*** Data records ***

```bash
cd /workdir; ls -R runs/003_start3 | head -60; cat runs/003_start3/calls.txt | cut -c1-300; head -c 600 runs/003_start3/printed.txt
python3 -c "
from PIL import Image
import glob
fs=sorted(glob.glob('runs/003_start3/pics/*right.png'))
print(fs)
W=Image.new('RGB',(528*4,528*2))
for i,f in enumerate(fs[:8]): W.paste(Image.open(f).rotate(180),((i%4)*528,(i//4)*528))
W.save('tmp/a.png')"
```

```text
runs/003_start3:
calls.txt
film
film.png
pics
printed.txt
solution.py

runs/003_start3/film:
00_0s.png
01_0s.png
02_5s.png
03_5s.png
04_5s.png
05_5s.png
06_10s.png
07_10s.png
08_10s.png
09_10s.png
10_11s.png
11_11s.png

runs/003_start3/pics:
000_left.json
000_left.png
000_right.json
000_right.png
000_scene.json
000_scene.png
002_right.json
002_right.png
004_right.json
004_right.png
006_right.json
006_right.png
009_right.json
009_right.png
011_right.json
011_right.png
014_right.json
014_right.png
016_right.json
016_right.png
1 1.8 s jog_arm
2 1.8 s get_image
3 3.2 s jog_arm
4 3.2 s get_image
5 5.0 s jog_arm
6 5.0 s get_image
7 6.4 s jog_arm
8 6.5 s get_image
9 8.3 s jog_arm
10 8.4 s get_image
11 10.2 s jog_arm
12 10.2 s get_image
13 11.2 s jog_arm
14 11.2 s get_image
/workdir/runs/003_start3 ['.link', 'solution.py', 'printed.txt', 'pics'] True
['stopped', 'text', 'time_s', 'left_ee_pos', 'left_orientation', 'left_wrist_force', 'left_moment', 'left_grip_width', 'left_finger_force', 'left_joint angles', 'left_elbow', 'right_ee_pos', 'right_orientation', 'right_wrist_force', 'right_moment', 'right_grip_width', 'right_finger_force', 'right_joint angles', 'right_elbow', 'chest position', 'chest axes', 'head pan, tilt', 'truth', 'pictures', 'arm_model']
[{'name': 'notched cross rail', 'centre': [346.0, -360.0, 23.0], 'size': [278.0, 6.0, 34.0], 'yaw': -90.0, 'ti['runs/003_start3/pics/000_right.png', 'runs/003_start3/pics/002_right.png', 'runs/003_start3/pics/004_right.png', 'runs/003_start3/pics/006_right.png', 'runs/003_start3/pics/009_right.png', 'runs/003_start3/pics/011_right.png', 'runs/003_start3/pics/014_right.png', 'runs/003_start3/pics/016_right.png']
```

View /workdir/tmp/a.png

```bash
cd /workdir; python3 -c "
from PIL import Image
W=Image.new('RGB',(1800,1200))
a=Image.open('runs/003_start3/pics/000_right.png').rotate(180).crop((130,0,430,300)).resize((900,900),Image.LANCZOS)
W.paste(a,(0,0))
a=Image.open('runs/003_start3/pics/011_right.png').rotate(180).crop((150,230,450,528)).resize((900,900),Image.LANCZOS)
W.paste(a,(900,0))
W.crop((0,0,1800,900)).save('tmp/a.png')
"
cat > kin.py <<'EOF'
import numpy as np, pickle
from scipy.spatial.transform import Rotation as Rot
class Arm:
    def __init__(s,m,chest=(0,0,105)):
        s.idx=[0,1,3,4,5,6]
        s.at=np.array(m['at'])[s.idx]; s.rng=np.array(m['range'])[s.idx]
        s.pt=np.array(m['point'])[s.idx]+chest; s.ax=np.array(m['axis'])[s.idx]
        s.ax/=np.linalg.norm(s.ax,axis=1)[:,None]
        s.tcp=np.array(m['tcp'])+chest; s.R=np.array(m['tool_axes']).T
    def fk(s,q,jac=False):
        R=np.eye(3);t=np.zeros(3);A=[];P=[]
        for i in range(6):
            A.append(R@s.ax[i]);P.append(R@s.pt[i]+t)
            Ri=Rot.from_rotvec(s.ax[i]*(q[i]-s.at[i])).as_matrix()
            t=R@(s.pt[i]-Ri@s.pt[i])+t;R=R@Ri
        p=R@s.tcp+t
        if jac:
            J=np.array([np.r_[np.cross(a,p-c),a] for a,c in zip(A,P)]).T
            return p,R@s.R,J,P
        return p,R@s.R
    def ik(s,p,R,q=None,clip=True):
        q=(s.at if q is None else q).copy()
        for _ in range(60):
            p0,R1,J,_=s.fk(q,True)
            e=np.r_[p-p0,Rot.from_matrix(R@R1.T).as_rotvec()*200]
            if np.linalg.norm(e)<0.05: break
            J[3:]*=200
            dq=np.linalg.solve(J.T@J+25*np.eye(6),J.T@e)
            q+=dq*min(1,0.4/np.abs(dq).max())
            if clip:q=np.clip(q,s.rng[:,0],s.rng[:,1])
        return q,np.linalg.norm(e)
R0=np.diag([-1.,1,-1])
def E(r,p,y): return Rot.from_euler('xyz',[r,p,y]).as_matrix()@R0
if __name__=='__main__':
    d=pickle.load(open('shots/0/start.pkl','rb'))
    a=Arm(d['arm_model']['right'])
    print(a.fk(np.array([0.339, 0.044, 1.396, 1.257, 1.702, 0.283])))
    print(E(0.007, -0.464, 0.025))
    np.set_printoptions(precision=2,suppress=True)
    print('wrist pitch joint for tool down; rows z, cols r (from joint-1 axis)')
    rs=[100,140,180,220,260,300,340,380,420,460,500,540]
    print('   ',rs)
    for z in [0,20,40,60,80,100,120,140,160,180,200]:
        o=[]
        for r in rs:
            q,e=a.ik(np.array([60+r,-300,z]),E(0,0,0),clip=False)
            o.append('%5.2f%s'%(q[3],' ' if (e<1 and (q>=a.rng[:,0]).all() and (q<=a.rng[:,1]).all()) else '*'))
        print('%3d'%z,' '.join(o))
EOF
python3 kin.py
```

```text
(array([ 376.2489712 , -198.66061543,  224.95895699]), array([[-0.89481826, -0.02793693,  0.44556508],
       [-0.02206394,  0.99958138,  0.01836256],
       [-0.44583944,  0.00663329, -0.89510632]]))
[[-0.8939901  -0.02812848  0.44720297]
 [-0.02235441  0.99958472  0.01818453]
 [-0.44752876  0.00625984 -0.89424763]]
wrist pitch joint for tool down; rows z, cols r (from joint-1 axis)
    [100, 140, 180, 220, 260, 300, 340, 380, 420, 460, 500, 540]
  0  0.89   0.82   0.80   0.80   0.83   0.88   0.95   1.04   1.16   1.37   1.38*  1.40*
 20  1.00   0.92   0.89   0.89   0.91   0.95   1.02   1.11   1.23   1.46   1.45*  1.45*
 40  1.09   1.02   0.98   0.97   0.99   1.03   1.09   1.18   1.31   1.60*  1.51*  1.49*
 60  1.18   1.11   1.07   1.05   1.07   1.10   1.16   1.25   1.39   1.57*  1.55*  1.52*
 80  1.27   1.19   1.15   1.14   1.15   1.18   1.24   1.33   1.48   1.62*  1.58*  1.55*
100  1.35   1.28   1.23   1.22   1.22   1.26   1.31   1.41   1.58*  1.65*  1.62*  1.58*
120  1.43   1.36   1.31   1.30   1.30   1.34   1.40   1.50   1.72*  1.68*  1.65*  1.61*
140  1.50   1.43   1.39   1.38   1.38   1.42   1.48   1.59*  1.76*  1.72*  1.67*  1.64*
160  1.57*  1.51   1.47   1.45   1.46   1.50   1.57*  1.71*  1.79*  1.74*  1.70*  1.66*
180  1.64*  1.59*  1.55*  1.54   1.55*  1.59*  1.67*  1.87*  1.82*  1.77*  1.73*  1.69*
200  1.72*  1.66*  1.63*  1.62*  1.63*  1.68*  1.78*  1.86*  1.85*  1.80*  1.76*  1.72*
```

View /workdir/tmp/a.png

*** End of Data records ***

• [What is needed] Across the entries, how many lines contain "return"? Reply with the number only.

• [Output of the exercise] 4